Molecular cloning, expression and purification of lactoferrin from Tibetan sheep mammary gland using a yeast expression system.

作者信息

Li Jianbo, Zhu Wuzheng, Luo Meirong, Ren Honghui, Tang Lu, Liao Honghai, Wang Yong

机构信息

Key Laboratory of Sichuan Province for Qinghai-Tibetan Plateau Animal Genetic Resource Reservation and Exploitation, Chengdu 610041, PR China; College of Life Science and Technology, Southwest University for Nationalities, Chengdu 610041, PR China.

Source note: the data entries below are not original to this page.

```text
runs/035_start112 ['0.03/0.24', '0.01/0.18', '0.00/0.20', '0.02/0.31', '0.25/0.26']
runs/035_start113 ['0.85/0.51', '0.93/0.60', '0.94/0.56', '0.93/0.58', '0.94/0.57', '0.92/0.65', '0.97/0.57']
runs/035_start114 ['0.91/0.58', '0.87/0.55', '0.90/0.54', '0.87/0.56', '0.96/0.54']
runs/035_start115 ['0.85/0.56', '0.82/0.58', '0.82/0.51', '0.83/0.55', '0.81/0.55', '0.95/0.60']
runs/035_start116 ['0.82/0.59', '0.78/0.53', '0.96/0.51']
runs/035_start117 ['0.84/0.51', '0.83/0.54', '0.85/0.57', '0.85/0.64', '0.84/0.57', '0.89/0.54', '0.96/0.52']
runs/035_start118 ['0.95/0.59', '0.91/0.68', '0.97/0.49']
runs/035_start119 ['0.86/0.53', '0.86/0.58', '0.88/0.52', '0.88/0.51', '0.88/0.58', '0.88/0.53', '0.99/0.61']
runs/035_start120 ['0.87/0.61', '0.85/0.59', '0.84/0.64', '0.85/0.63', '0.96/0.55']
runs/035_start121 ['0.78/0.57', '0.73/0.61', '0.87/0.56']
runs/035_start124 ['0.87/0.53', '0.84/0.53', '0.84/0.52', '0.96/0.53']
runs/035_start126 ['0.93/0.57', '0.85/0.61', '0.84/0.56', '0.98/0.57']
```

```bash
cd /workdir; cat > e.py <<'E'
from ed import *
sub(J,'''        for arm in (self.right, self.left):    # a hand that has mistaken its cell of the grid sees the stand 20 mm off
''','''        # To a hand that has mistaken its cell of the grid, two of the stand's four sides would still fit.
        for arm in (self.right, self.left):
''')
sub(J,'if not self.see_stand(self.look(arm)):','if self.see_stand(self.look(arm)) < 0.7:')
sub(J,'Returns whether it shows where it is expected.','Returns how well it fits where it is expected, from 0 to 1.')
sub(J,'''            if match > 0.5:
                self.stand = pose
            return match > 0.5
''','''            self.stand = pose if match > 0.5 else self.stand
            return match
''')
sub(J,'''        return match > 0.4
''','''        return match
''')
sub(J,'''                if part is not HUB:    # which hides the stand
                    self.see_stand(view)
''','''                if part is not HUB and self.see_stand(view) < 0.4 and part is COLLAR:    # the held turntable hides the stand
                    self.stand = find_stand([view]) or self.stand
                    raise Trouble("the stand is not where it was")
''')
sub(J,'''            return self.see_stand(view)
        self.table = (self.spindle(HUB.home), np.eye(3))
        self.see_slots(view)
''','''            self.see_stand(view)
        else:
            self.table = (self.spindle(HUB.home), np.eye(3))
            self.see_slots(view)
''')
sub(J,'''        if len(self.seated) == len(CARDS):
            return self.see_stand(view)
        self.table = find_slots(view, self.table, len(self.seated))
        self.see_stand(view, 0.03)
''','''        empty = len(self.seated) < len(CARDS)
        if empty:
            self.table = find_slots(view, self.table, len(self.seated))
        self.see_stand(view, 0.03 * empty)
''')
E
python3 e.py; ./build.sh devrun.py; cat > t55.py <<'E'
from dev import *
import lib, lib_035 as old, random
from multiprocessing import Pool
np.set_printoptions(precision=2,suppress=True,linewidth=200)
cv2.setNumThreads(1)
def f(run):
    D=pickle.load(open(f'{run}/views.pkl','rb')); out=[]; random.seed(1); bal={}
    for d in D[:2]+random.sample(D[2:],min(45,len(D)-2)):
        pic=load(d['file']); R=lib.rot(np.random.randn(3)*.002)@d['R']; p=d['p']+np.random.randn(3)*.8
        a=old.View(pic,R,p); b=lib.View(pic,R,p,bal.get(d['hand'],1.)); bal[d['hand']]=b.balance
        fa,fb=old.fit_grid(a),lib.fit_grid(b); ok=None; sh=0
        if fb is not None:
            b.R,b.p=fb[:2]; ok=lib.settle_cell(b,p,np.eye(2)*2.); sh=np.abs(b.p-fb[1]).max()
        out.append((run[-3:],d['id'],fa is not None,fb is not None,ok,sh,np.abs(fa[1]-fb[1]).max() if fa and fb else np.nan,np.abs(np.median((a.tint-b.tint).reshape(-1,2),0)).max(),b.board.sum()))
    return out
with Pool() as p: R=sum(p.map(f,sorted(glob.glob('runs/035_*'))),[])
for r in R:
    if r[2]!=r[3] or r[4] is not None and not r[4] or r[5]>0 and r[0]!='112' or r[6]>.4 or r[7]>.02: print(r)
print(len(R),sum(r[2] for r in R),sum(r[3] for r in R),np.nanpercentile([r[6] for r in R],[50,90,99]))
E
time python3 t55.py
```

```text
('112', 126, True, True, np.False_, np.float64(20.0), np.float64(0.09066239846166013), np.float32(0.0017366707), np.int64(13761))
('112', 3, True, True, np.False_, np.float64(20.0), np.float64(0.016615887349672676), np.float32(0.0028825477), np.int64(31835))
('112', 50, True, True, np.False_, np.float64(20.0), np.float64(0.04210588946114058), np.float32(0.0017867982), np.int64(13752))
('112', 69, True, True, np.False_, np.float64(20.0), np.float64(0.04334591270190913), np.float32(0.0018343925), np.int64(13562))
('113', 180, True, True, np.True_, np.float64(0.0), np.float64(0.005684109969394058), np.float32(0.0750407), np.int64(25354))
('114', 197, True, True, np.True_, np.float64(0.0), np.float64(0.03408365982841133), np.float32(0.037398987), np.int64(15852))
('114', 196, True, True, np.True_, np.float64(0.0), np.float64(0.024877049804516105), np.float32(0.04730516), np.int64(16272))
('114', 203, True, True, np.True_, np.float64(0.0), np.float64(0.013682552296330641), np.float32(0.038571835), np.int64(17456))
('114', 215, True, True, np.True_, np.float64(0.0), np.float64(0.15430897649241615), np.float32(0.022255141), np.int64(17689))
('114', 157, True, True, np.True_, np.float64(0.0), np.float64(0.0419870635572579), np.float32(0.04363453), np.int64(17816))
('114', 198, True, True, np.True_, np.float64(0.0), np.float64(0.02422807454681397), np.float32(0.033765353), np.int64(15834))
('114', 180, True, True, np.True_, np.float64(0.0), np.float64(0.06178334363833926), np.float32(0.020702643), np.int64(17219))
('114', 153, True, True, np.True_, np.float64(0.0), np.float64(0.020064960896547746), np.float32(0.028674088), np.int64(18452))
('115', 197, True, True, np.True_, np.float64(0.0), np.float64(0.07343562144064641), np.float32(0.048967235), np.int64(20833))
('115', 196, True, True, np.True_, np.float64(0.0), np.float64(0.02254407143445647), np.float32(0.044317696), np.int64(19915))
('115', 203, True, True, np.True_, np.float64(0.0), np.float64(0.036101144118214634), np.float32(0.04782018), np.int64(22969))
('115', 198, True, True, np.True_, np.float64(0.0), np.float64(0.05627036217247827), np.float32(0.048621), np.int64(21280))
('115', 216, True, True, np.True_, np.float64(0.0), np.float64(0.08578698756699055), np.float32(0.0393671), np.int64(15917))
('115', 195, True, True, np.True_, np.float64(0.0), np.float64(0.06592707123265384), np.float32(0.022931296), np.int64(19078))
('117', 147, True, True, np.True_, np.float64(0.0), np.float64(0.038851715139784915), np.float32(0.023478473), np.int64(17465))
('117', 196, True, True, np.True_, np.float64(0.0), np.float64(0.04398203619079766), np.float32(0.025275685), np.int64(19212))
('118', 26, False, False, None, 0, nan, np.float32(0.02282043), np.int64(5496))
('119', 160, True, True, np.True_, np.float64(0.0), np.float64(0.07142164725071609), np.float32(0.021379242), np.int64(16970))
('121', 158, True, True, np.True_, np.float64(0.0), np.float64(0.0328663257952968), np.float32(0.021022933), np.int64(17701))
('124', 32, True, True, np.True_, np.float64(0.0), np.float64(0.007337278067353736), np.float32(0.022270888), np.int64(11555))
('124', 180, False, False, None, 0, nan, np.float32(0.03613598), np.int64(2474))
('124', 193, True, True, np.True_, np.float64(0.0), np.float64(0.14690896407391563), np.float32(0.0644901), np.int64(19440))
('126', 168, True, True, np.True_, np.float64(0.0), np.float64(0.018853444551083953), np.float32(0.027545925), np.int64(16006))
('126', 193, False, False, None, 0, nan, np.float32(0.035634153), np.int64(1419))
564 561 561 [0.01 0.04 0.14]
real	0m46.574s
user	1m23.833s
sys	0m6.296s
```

College of Life Science and Technology, Southwest University for Nationalities, Chengdu 610041, PR China.

出版信息

Protein Expr Purif. 2015 May;109:35-9. doi: 10.1016/j.pep.2015.01.008. Epub 2015 Jan 31.

Abstract

This paper reports the successful expression of a lactoferrin gene-obtained from the mammary gland tissue of Tibetan sheep-in the yeast Pichia pastoris GS115 using pPICZαA as the recombinant plasmid and α-factor signal sequence for secretion. The recombinant lactoferrin was purified by ammonium sulfate precipitation, ion-exchange column chromatography and gel-filtration chromatography, and it had a molecular mass of 76kDa. We obtained an expression yield of >60mgL(-1) and specific activity of 2533.33Umg(-1). The antimicrobial activities and iron-binding behaviors of recombinant lactoferrin indicated that it was correctly folded and functional. Additionally, recombinant lactoferrin inhibited the growth of Escherichia coli JM109 and Staphylococcus aureus. These findings indicate that recombinant lactoferrin is a potential antibiotic for use on humans. This study also demonstrates the successful expression of recombinant lactoferrin using the eukaryotic host organism P. pastoris, paving the way for protein engineering using this gene.

摘要

本文报道了以pPICZαA为重组质粒,利用α-因子信号序列进行分泌,成功地在毕赤酵母GS115中表达了从藏绵羊乳腺组织获得的乳铁蛋白基因。重组乳铁蛋白通过硫酸铵沉淀、离子交换柱色谱和凝胶过滤色谱进行纯化,其分子量为76kDa。我们获得了>60mgL(-1)的表达产量和2533.33Umg(-1)的比活性。重组乳铁蛋白的抗菌活性和铁结合行为表明其折叠正确且具有功能。此外,重组乳铁蛋白抑制了大肠杆菌JM109和金黄色葡萄球菌的生长。这些发现表明重组乳铁蛋白是一种潜在的用于人类的抗生素。本研究还证明了利用真核宿主生物巴斯德毕赤酵母成功表达重组乳铁蛋白,为利用该基因进行蛋白质工程铺平了道路。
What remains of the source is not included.